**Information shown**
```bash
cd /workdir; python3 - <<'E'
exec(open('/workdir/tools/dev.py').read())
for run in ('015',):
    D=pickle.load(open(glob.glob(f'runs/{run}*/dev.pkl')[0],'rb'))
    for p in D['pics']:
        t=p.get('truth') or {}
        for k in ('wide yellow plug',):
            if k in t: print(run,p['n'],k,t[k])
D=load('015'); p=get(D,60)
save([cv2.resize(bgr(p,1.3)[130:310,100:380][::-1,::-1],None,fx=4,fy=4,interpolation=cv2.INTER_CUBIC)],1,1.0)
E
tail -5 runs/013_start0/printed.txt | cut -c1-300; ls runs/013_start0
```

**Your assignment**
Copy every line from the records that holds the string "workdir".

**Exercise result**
cd /workdir; python3 - <<'E'
exec(open('/workdir/tools/dev.py').read())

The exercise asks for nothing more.